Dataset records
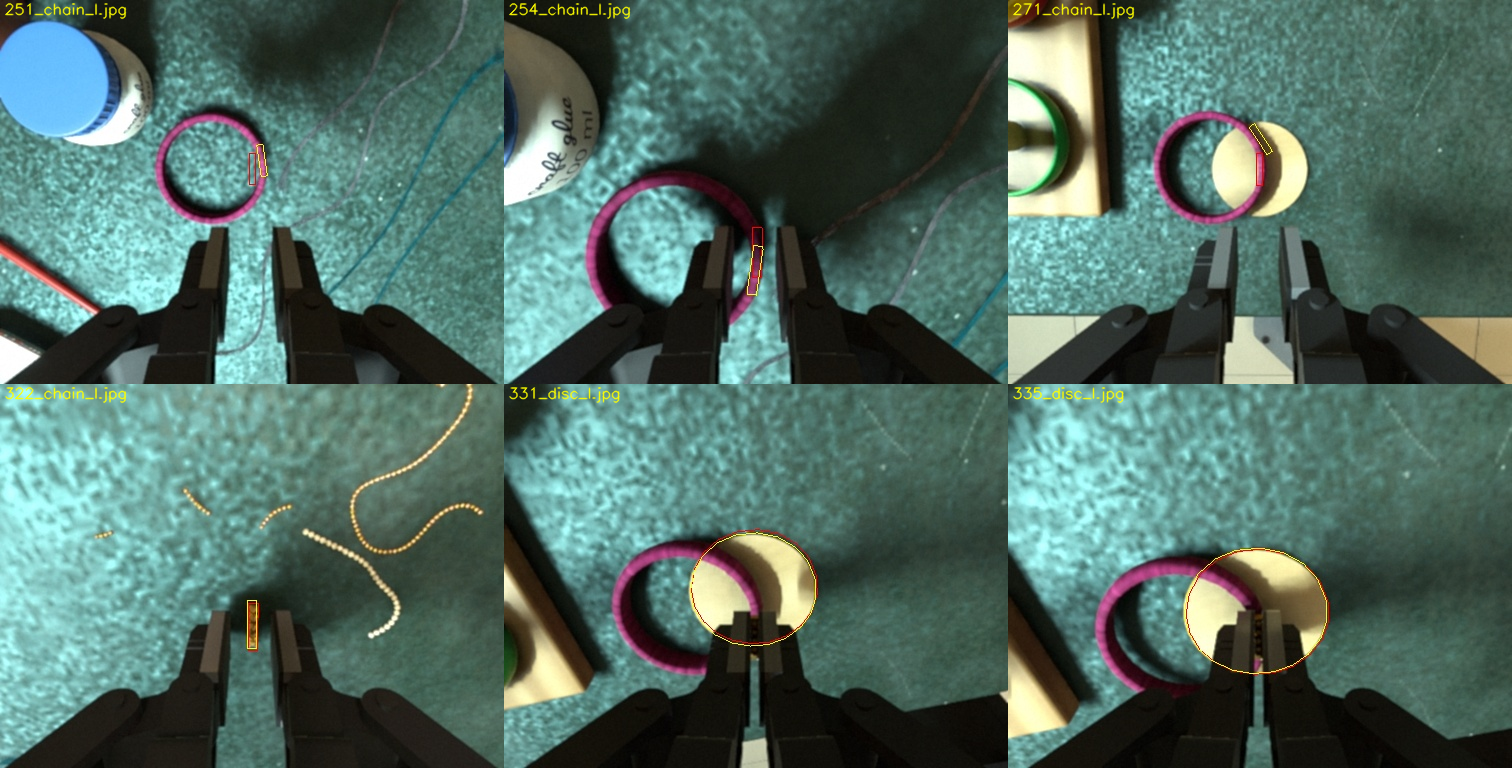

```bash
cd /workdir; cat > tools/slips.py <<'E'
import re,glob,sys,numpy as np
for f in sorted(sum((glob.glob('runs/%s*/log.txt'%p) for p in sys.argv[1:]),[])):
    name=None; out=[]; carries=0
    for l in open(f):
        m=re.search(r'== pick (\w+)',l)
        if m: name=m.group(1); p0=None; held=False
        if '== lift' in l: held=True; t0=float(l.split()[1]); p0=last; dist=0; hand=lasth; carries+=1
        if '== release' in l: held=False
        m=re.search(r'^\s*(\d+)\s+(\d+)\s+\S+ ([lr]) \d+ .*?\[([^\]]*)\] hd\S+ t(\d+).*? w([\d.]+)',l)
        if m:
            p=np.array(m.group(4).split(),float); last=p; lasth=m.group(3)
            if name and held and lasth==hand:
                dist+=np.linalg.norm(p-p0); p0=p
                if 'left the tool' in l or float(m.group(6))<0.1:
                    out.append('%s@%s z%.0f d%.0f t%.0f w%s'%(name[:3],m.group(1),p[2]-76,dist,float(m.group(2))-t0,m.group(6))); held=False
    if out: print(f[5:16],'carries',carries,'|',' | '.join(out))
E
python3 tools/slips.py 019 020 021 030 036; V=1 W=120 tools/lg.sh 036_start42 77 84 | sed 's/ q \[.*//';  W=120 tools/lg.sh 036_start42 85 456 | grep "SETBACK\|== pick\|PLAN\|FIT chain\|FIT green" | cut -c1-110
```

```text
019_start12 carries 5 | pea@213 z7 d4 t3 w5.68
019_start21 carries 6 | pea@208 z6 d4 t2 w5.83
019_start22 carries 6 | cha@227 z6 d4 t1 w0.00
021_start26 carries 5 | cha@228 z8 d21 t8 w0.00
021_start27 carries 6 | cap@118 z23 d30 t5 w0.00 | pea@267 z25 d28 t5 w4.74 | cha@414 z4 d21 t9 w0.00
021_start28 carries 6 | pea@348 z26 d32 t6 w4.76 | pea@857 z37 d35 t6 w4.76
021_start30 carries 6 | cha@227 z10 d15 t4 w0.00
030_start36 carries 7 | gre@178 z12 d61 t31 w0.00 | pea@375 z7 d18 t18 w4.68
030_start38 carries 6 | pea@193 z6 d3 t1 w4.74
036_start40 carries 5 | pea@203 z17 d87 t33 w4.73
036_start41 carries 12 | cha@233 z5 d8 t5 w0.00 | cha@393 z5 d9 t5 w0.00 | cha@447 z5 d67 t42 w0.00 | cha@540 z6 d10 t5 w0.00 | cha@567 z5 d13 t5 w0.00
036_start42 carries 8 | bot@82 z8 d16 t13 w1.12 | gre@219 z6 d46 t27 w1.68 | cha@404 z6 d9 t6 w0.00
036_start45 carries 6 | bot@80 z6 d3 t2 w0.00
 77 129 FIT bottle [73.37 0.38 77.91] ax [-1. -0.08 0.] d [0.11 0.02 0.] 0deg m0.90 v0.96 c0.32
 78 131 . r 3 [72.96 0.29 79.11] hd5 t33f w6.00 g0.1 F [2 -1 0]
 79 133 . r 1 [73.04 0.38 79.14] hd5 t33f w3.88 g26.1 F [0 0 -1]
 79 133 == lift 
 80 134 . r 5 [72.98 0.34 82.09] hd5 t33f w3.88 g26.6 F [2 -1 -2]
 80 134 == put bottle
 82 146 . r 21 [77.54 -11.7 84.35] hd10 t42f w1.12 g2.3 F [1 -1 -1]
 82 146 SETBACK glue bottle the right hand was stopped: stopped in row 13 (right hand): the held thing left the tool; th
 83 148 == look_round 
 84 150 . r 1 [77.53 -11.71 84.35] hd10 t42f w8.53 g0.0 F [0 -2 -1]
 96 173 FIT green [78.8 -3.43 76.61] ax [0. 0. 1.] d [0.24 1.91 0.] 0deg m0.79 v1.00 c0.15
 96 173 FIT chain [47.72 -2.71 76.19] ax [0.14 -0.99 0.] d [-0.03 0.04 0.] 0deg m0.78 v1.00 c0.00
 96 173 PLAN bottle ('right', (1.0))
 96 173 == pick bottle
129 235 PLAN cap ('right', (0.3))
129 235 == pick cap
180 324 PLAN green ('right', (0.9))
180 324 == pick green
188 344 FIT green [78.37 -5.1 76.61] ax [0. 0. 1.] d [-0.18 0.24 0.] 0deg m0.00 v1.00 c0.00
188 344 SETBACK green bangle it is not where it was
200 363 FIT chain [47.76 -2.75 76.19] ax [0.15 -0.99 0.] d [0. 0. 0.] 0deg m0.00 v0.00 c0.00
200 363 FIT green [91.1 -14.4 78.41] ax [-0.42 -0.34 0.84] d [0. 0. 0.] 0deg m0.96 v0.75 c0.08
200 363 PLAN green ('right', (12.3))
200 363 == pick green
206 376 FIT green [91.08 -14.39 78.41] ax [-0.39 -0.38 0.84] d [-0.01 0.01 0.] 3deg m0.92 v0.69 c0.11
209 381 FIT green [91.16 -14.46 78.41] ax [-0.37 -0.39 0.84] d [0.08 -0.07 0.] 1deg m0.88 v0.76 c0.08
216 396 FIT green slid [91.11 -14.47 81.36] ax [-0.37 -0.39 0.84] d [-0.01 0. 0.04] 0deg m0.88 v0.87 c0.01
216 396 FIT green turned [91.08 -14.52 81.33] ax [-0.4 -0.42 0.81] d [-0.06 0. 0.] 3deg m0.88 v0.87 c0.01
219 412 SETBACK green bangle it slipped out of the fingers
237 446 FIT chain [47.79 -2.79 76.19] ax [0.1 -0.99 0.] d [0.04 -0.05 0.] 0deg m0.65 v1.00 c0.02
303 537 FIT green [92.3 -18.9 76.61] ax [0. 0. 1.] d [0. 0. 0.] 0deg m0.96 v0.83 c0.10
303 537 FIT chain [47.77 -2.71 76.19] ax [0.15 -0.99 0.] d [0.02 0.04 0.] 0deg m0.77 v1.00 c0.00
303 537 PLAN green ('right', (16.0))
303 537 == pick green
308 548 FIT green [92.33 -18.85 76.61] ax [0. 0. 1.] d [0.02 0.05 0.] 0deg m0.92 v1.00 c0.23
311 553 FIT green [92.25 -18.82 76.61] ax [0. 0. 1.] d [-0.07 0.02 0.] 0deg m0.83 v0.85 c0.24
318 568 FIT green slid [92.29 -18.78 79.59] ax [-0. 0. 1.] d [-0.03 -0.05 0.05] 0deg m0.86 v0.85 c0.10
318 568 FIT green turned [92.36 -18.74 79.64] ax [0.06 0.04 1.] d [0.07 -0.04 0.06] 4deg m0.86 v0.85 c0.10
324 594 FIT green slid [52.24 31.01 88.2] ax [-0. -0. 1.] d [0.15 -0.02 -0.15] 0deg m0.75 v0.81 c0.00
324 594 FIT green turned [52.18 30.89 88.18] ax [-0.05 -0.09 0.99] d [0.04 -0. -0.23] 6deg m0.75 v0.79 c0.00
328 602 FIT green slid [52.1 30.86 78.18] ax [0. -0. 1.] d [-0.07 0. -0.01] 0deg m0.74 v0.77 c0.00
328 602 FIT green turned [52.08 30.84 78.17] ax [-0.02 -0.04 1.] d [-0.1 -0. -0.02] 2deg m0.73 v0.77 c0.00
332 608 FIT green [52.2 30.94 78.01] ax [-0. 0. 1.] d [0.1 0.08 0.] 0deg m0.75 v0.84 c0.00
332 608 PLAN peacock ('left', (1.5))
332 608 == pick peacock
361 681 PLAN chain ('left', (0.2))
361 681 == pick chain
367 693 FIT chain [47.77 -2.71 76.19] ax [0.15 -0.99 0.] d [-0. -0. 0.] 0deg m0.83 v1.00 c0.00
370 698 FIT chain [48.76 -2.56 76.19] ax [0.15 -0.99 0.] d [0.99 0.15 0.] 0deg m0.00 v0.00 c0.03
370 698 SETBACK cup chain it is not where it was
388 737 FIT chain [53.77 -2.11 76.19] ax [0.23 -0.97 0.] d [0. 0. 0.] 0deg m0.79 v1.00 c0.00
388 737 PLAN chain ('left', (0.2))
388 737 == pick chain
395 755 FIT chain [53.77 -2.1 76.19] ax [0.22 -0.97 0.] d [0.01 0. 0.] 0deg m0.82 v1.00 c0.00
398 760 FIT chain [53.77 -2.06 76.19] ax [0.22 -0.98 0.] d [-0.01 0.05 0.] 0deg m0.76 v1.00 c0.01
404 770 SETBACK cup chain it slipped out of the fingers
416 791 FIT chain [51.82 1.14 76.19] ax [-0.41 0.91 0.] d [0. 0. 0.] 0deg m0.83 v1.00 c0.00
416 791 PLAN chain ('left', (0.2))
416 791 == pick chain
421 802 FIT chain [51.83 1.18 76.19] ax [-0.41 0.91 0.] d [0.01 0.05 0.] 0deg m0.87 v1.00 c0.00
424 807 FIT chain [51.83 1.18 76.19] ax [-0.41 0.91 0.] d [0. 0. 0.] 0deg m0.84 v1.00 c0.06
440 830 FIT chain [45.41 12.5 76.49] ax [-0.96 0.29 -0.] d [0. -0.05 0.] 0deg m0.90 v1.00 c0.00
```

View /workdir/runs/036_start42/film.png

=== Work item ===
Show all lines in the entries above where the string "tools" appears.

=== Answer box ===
cd /workdir; cat > tools/slips.py <<'E'
python3 tools/slips.py 019 020 021 030 036; V=1 W=120 tools/lg.sh 036_start42 77 84 | sed 's/ q \[.*//';  W=120 tools/lg.sh 036_start42 85 456 | grep "SETBACK\|== pick\|PLAN\|FIT chain\|FIT green" | cut -c1-110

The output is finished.